I re-publish my piece from a year ago. It's not yet over. But it's nearly there...
Today, I’m republishing my entire post from one year ago. Please read it. It was my attempt to state clearly what the US press was not: that the US was in the grips of a coup. And that if coordinated action was not taken fast, it would be too late.
It’s not that there wasn’t excellent reporting in the US press. There was. But there was a total absence of simple, bold labelling of what was actually happening. The major US news organisations could or would not call it what it was.
The event that triggered my nervous system was Elon Musk’s DOGE illegally entering the US treasury and gaining access to the entire nation’s personal and financial data: a system-level hack on the entire US population.
This was a power grab that could not be undone. Data is like a genie. It cannot be put back in the bottle. That one act - that was then replicated across the federal government - was the beginning of what I believed, still believe, is a technoauthoritarian state.
I also channelled the voices of key experts: historians of authoritarianism, Ruth Ben-Ghiat and Tim Snyder. They also said it loudly and clearly: it’s a coup.
It’s important to mark these moments, I believe. It’s one year on. And this week, it’s become distressingly clear that everything these historians have been warning about then, have warned about for nigh-on a decade, has now happened.
Thank you to everyone who commented on that and shared it.I never imagined it would meet with such a heartfelt response from so many people.
This week I was invited on Democracy Now, an indie American news station that punches well above its weight to talk about the Epstein piece I wrote and published here last week. I was blown away by the response to that piece and I just went to find the YouTube link to the show and I’m blown away again by the response to the interview: it’s reached 1m views in just a few days.
In the interview, I say that the extraordinarily muted response of the US media to the Epstein files is evidence that America is more broken than it realises.
It’s the same problem I wrote about (below) a year ago. It’s not that there aren’t still incredible journalists doing excellent reporting, there are. It’s that US news organisations lack guts and leadership. They’re failing to frame and make sense of what is in the files and what it means, failing to spell it out in headlines, failing to give it front page real estate. And of course, above all, it’s failing the victims who’ve been failed so many times before.
A year ago, it failed to communicate the jeopardy of those first days and weeks of Trump’s administration, a fast and furious illegal blitzkrieg that laid the groundwork for a surveillance state rooted in violence that we now see ICE consolidating.
And I think it’s the same problem in this moment. The US media is pre-surrendering, self-censoring.

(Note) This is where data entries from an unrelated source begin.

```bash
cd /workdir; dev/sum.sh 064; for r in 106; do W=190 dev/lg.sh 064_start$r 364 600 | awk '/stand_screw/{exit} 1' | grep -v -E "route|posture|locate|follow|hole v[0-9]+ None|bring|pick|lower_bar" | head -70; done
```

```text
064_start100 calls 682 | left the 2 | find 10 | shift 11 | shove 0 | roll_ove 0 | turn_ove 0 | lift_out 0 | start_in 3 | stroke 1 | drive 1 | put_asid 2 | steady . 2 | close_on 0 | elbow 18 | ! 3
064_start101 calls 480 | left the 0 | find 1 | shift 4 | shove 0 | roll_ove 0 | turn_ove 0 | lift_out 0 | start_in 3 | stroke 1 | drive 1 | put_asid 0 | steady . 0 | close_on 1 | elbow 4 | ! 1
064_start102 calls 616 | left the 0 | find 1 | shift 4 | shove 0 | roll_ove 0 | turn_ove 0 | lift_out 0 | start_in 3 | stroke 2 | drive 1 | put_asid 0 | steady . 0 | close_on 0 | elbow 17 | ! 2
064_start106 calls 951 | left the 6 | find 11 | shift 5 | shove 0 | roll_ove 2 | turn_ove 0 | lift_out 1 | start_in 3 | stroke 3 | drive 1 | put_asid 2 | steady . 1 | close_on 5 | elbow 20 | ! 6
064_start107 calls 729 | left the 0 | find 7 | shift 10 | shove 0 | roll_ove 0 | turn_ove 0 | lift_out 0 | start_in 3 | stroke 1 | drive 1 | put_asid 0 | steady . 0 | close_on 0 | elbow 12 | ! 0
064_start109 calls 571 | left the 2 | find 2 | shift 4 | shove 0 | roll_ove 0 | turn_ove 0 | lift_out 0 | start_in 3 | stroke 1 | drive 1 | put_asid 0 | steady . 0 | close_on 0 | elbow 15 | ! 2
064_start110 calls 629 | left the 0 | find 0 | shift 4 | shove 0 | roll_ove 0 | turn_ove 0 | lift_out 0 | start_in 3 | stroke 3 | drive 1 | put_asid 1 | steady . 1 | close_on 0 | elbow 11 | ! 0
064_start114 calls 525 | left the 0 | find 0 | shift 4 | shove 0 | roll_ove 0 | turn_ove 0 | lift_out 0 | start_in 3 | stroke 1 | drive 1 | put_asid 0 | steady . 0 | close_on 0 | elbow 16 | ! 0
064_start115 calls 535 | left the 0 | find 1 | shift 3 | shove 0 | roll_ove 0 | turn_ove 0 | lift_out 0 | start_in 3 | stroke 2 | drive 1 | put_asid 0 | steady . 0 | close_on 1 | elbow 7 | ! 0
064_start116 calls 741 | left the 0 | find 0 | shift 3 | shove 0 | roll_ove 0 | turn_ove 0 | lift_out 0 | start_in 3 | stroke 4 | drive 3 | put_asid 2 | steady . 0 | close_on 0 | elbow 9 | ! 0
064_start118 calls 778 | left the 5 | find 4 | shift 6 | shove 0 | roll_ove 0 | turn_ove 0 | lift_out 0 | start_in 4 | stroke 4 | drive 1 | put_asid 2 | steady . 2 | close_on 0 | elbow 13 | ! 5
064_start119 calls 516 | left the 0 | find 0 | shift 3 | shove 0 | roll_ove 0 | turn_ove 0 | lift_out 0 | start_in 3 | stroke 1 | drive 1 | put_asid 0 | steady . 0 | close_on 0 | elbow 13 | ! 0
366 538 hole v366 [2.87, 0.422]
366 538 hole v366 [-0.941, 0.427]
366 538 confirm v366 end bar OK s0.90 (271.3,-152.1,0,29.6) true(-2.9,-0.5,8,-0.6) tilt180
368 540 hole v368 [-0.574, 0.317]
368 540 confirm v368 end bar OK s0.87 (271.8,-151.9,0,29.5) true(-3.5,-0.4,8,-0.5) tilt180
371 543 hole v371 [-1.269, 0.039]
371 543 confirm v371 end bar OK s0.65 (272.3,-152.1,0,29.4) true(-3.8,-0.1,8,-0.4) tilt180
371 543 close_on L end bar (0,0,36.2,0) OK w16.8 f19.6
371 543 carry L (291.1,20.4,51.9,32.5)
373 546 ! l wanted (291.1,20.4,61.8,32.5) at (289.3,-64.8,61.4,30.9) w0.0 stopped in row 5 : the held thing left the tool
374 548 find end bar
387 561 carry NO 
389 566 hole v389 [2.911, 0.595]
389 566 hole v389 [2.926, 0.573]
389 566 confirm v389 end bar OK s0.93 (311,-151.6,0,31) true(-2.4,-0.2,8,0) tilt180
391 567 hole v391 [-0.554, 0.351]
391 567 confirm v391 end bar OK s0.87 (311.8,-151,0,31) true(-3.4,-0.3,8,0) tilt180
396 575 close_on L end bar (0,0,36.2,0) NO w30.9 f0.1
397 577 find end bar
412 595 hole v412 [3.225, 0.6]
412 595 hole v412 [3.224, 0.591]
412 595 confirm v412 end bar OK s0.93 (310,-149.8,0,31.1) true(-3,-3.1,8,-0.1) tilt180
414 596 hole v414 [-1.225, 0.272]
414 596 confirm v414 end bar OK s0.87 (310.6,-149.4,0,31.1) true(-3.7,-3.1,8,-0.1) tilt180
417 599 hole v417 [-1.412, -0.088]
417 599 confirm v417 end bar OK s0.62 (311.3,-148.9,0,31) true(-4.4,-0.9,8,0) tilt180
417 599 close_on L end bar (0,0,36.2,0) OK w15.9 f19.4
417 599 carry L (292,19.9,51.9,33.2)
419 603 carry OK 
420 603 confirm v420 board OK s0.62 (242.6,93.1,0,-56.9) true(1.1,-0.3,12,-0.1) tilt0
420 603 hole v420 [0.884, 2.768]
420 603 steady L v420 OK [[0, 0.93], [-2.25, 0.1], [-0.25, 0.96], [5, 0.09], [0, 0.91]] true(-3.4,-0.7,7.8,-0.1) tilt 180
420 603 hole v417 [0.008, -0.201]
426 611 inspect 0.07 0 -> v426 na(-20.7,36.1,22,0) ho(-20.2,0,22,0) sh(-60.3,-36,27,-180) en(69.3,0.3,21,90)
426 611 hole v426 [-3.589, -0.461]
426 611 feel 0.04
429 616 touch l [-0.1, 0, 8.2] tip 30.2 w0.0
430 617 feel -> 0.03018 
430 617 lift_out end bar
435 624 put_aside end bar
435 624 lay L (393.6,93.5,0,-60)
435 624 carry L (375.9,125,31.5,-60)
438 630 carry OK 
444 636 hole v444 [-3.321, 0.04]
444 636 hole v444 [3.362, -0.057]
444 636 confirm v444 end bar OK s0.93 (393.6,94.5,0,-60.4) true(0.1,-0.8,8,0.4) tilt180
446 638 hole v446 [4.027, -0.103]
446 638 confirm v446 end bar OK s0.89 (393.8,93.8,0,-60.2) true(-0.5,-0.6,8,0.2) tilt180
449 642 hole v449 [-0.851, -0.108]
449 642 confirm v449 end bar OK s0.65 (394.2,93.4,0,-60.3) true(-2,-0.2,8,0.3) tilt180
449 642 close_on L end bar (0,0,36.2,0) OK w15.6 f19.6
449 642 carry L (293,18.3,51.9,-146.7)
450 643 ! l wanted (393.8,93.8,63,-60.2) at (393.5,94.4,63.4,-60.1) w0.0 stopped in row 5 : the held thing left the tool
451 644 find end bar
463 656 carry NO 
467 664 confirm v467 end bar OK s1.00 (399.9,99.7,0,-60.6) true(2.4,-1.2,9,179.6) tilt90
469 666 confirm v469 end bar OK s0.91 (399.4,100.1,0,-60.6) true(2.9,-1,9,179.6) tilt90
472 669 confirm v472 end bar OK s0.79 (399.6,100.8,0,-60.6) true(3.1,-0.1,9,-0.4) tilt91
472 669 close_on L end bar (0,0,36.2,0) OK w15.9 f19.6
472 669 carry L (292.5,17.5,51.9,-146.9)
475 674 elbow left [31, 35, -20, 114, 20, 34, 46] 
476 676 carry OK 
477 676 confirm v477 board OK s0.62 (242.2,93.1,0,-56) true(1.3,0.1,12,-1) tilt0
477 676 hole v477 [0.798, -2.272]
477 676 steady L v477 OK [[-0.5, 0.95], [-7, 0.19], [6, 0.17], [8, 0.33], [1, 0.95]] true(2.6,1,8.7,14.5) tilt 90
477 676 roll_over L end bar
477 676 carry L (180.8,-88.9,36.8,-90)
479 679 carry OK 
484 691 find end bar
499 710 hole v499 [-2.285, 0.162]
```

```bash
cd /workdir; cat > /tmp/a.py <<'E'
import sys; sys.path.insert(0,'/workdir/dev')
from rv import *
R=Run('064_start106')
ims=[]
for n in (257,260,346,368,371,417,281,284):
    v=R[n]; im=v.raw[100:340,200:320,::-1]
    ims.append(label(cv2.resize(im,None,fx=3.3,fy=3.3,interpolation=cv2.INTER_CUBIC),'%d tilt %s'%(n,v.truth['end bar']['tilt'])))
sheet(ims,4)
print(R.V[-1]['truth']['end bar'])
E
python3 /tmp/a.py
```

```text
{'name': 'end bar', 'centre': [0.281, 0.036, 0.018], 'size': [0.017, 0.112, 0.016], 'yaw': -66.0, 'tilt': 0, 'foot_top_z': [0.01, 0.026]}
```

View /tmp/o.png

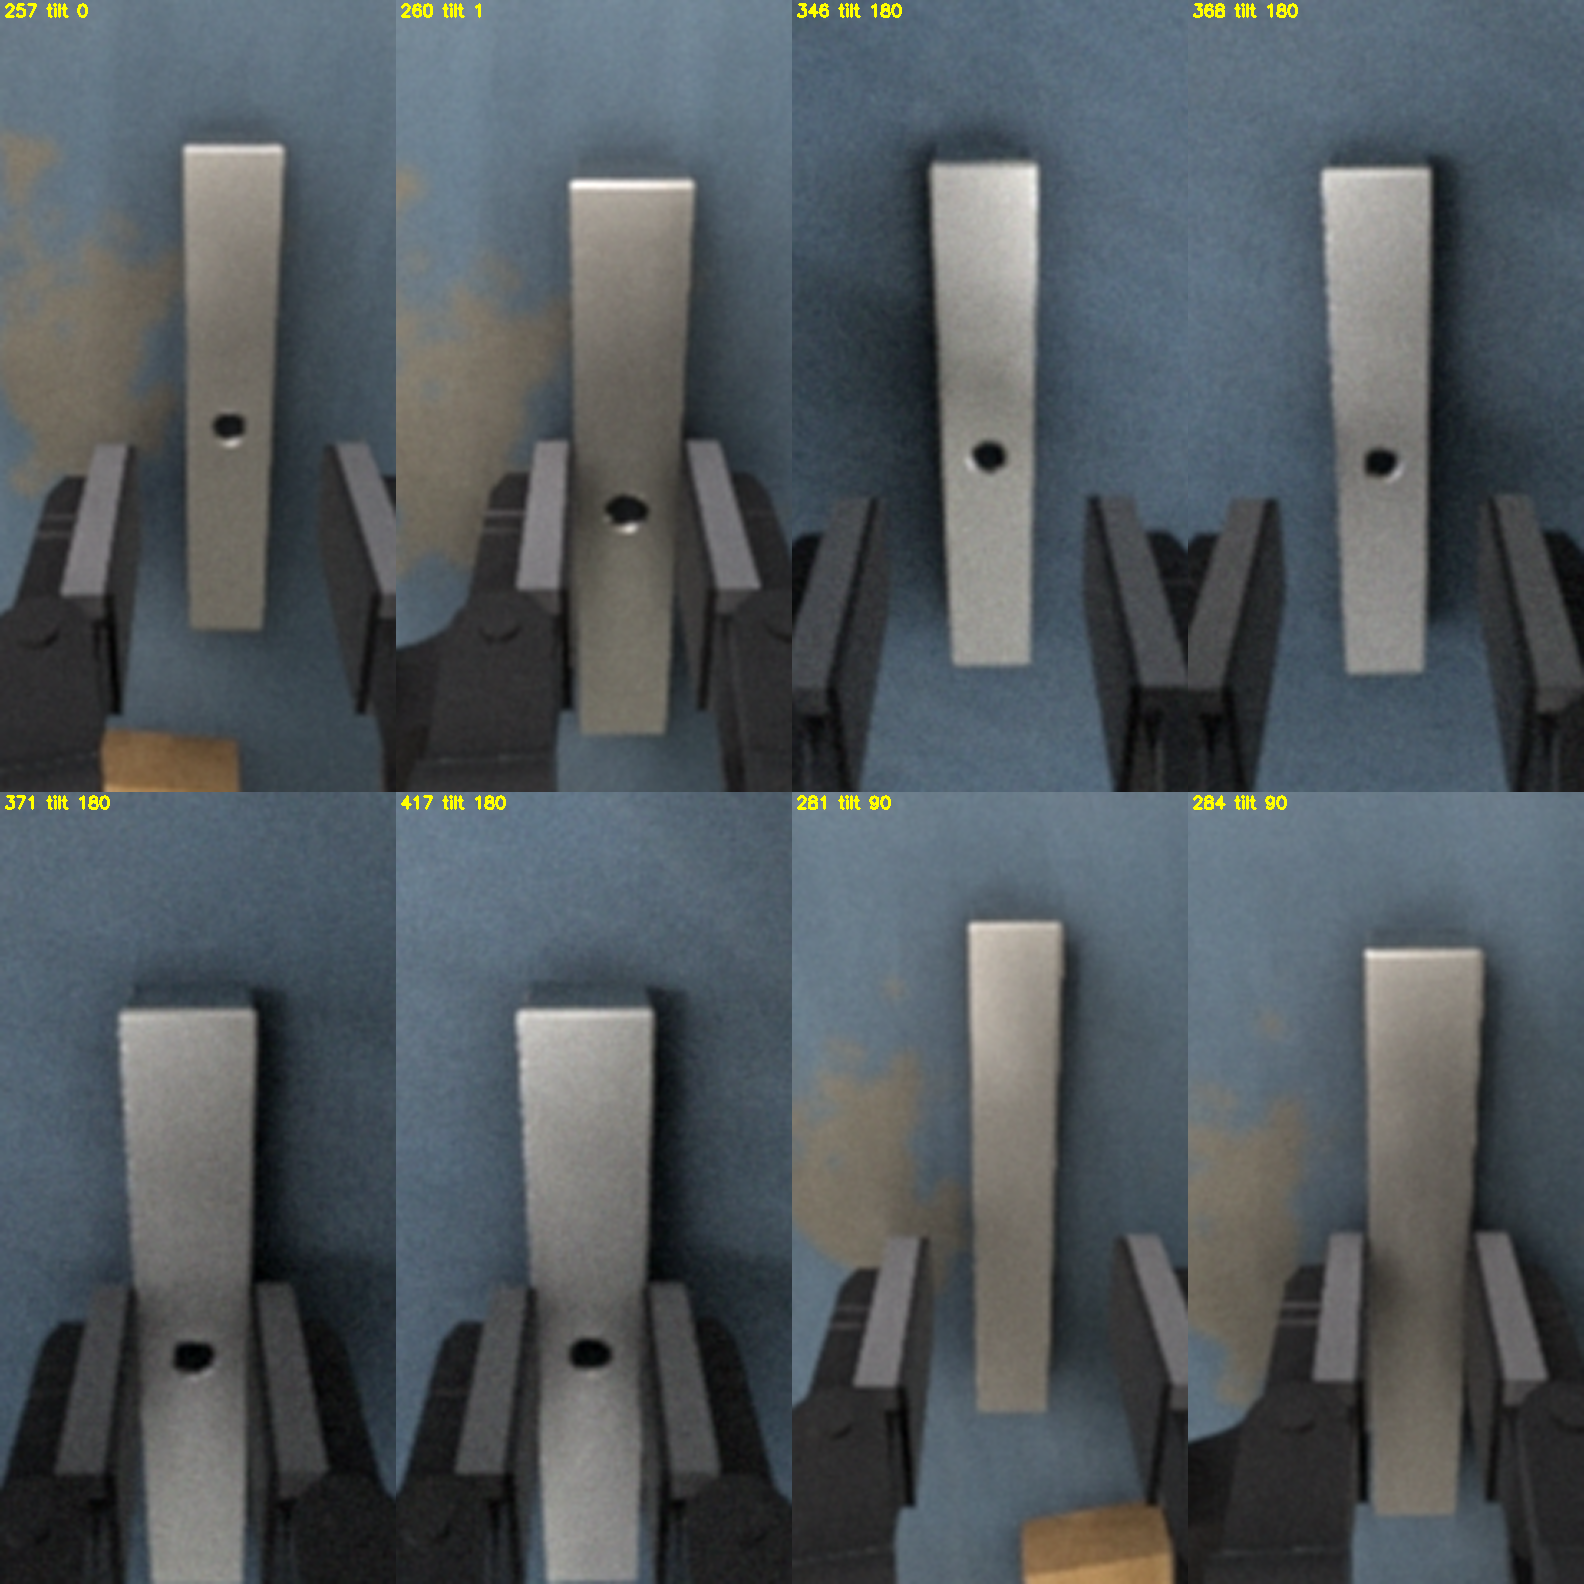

That’s what the historian Timothy Snyder warned against. It was the first and most important point on his list of how to avoid the authoritarian backslide: do not obey in advance. Yet, here we are.
Half the press has been captured by Trump allies and what remains is cowed, unable to meet the moment, impotent in the face of the abundant evidence that’s revealed a paedophiliac cabal comprising individuals from every major US institution from universities to banks alongside tech bro billionaires, foreign agents and the US president. A cabal that disgusts almost everyone. And yet, it’s barely even troubled the front pages of America’s major newspapers.
In the clip, I talk about morality. It’s not a fashionable or much-used word in the media. But in a world in which lies replace truth and black becomes white, we need something to hang on to. A line that we do not cross. And that line, if it’s anything, is surely the rape and abuse of children? In Europe, at least, that line is holding. The revelations in these documents have caused political noise and heat and actual consequences. A long list of scalps across Europe and in Norway, in the last few days, the former PM Thorbjørn Jagland, a prominent figure in the files, has been arrested and charged.
But America, it honestly feels like you are lost. Broken. Not any of you. Not the little people. It’s your storied paedophile-adjacent institutions that are failing you. The people named in these documents are still running your banks, they’re teaching at your universities, they make up half the government. Where is the outrage? Where are the thundering op-eds? I’ve seen better headlines in Reddit than I’ve seen in the New York Times. Even in class-ridden Britain, we’ve booted out a Lord and there is serious heat for a police investigation of the King’s brother.
The frog is boiling. You’re in the water so maybe you can’t feel it. But Epstein needs to be your wake-up call. I spent last week genuinely baffled by the US media’s muted non-response to the files. But now I realise: it’s the dog that didn’t bark.
The silence is compliance. And the conditions for the Donald Trump’s coup to be fully executed are now in place. The mid-terms are the final test. But nothing is inevitable. There is everything to fight for. But stop and really listen. The dog that’s not barking now? If it’s not barking now, it won’t bark then either.
If you’re unable to call out a coup in progress, or the cover-up of an entire cohort of paedophiles and their accomplices in positions of power across every sector of the US government and economy, it’s not going to be able to summon the scare headlines needed to prevent an illegal assault upon an election.
You need to build your own alarm system. Your own media. You need to find new leaders. The billionaires are not coming to the rescue, nor their news organisations or networks or their political candidates. It’s time to build your own. The call is coming from inside the house.